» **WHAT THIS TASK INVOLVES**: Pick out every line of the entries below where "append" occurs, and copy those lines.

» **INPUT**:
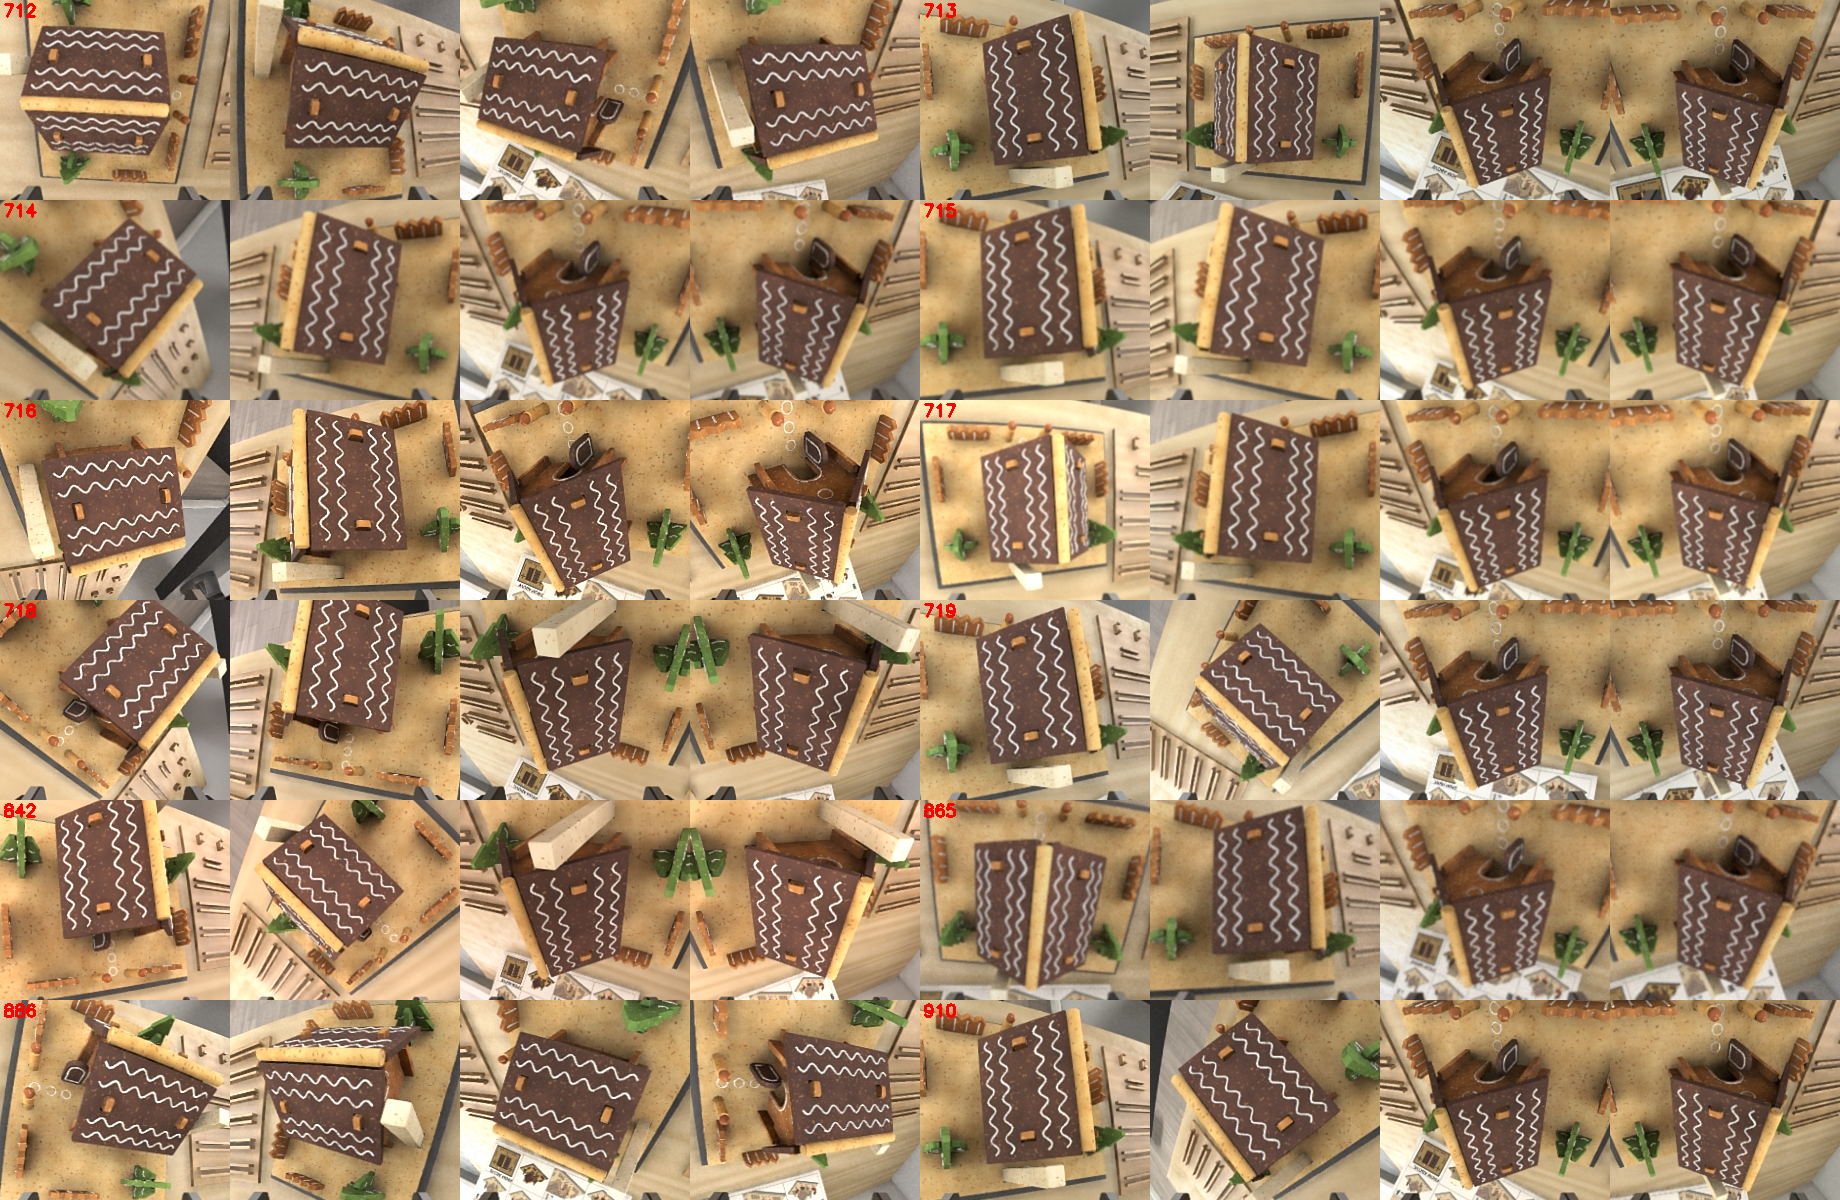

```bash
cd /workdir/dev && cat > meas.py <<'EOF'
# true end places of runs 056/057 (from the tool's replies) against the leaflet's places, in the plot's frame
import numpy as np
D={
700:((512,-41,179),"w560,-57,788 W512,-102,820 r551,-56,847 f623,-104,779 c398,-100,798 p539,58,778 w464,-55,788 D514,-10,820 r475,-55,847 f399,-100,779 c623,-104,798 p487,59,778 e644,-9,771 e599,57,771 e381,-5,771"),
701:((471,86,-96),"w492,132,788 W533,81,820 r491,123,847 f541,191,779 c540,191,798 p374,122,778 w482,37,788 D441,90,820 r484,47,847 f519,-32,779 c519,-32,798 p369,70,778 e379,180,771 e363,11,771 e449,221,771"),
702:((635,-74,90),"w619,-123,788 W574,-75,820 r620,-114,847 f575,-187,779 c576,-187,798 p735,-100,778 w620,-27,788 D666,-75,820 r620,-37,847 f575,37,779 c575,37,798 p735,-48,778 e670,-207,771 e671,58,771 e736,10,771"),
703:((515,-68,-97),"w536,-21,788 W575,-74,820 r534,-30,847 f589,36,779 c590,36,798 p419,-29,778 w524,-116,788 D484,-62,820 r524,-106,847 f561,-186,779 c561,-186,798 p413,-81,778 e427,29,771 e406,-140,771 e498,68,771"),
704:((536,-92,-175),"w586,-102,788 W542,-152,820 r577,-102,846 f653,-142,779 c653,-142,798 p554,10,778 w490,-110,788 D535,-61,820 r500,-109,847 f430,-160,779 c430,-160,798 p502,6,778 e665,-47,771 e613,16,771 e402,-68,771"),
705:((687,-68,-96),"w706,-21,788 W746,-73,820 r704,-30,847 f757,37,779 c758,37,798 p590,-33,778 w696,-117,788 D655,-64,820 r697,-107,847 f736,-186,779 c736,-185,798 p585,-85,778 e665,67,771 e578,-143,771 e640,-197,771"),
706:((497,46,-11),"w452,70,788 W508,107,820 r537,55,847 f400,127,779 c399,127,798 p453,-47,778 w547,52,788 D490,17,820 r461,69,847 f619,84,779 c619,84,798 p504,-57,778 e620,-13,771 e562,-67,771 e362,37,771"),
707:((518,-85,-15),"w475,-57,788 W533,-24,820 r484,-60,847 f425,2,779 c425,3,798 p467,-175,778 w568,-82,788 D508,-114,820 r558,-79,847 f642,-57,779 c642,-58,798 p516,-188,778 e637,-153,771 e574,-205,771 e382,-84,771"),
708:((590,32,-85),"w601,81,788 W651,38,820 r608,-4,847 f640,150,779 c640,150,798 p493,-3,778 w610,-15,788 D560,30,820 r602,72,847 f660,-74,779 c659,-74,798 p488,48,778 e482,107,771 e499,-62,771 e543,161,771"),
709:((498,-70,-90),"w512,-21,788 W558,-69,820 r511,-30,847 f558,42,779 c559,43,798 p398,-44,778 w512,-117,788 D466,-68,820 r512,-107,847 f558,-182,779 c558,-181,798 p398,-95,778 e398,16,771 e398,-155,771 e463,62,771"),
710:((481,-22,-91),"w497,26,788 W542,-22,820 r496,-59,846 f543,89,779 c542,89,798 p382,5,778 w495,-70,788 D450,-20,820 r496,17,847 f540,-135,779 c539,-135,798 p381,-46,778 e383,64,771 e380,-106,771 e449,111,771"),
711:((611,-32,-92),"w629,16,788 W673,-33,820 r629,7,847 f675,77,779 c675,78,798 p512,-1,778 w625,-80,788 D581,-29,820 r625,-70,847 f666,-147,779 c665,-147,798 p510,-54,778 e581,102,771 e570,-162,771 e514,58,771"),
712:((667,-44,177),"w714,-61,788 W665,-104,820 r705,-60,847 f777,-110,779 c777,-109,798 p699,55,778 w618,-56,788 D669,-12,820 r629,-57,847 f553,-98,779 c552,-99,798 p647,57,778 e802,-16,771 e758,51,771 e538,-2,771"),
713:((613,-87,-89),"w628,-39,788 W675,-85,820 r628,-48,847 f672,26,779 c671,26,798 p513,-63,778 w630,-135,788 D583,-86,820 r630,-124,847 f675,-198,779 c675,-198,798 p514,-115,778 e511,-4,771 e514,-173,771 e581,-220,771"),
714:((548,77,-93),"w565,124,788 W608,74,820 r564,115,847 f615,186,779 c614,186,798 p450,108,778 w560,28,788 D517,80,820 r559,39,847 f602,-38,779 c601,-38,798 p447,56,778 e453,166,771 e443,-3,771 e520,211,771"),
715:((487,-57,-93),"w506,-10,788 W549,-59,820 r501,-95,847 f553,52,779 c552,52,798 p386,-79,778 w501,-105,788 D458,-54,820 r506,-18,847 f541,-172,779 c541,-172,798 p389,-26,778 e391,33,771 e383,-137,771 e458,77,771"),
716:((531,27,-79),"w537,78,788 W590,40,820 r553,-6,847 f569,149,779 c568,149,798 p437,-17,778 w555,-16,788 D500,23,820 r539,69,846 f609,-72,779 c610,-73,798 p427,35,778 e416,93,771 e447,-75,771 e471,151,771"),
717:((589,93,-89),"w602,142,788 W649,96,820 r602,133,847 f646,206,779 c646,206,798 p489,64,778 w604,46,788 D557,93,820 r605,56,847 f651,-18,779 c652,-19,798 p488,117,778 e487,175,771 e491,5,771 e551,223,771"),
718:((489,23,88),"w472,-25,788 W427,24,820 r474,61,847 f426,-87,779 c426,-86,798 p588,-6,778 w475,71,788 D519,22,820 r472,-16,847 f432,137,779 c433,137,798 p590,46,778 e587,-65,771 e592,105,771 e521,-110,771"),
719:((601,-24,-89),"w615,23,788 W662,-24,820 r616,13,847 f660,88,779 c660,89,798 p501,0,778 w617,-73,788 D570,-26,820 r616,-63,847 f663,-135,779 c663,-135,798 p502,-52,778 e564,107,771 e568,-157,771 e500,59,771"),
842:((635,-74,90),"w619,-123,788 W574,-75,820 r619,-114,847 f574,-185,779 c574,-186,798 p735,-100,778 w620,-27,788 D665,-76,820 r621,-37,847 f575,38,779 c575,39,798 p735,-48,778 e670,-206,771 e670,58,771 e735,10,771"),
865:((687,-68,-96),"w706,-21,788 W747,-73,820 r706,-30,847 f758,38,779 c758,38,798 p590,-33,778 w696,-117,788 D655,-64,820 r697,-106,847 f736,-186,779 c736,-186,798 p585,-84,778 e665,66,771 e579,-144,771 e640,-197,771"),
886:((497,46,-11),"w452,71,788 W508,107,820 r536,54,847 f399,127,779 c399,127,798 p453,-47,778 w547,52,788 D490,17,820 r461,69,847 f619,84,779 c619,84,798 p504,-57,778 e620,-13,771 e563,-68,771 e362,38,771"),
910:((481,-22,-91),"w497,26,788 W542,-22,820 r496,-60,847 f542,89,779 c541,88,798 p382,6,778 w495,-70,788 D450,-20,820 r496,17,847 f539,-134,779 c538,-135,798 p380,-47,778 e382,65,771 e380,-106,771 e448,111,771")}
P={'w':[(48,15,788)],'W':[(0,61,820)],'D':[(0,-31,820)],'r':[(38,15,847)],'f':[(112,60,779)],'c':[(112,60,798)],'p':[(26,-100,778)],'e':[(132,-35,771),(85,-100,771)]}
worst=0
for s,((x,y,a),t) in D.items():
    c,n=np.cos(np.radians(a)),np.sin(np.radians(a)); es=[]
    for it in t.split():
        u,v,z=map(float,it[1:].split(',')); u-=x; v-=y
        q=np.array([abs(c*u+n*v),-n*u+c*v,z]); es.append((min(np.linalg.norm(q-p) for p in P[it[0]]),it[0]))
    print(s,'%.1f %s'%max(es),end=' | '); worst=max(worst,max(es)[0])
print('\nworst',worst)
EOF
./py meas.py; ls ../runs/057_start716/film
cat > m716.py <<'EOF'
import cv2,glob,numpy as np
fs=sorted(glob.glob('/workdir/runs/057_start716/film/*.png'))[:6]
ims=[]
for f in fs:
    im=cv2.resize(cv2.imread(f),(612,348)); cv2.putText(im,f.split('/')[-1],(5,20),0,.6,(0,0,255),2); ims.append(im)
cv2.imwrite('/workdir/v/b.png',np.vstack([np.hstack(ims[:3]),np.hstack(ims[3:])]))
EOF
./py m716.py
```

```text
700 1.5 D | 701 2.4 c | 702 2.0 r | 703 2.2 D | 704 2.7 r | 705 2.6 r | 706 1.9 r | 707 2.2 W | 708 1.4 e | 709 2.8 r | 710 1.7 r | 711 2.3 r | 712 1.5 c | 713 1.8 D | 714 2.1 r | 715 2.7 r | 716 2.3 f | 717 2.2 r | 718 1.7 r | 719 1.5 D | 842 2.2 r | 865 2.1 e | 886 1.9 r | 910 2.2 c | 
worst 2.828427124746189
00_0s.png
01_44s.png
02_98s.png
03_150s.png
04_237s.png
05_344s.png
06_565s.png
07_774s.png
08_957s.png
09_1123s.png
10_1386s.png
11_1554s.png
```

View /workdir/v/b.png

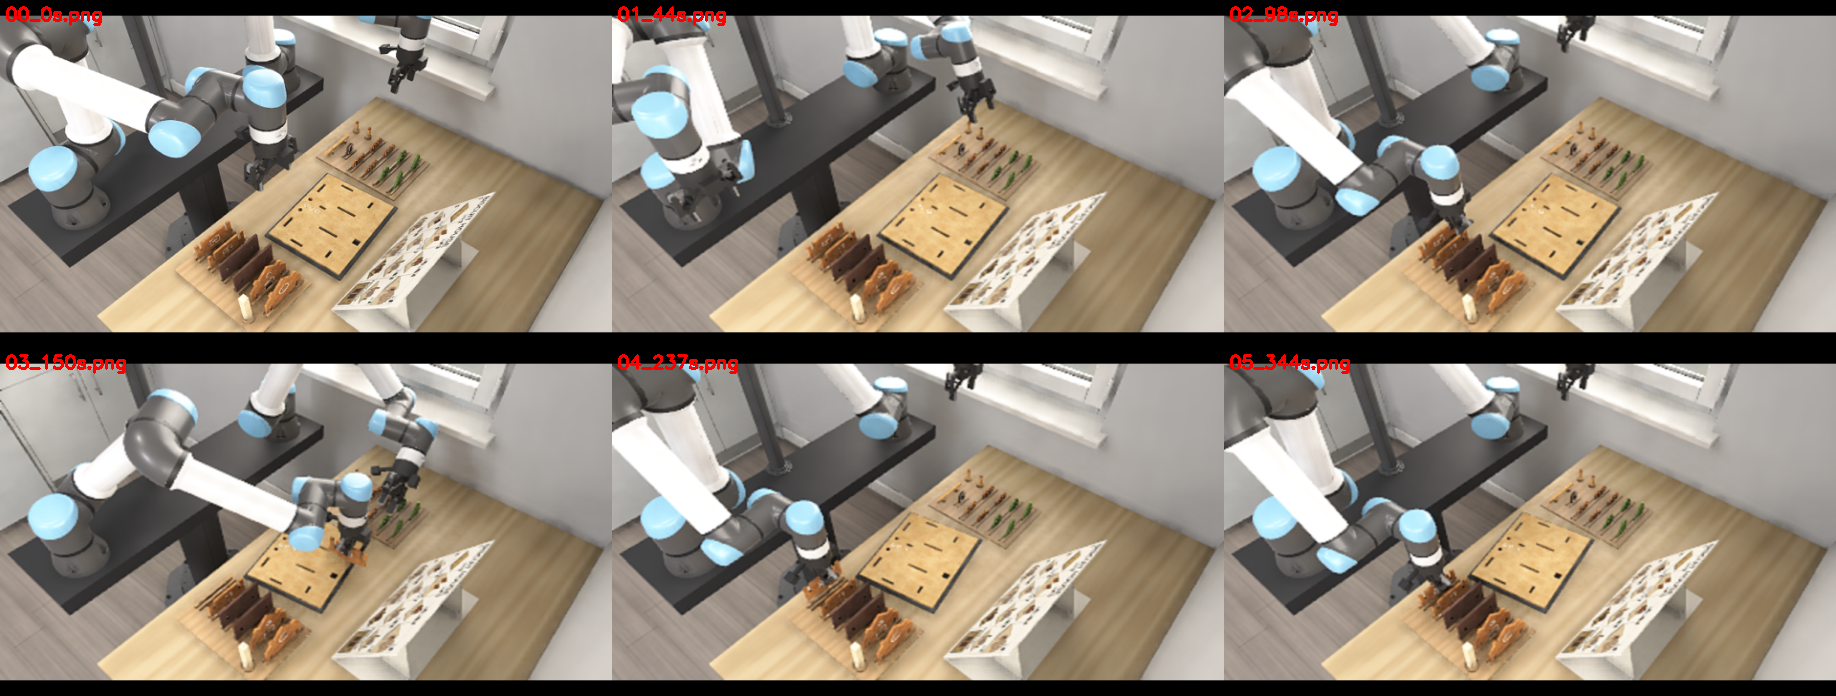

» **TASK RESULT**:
        q=np.array([abs(c*u+n*v),-n*u+c*v,z]); es.append((min(np.linalg.norm(q-p) for p in P[it[0]]),it[0]))
    im=cv2.resize(cv2.imread(f),(612,348)); cv2.putText(im,f.split('/')[-1],(5,20),0,.6,(0,0,255),2); ims.append(im)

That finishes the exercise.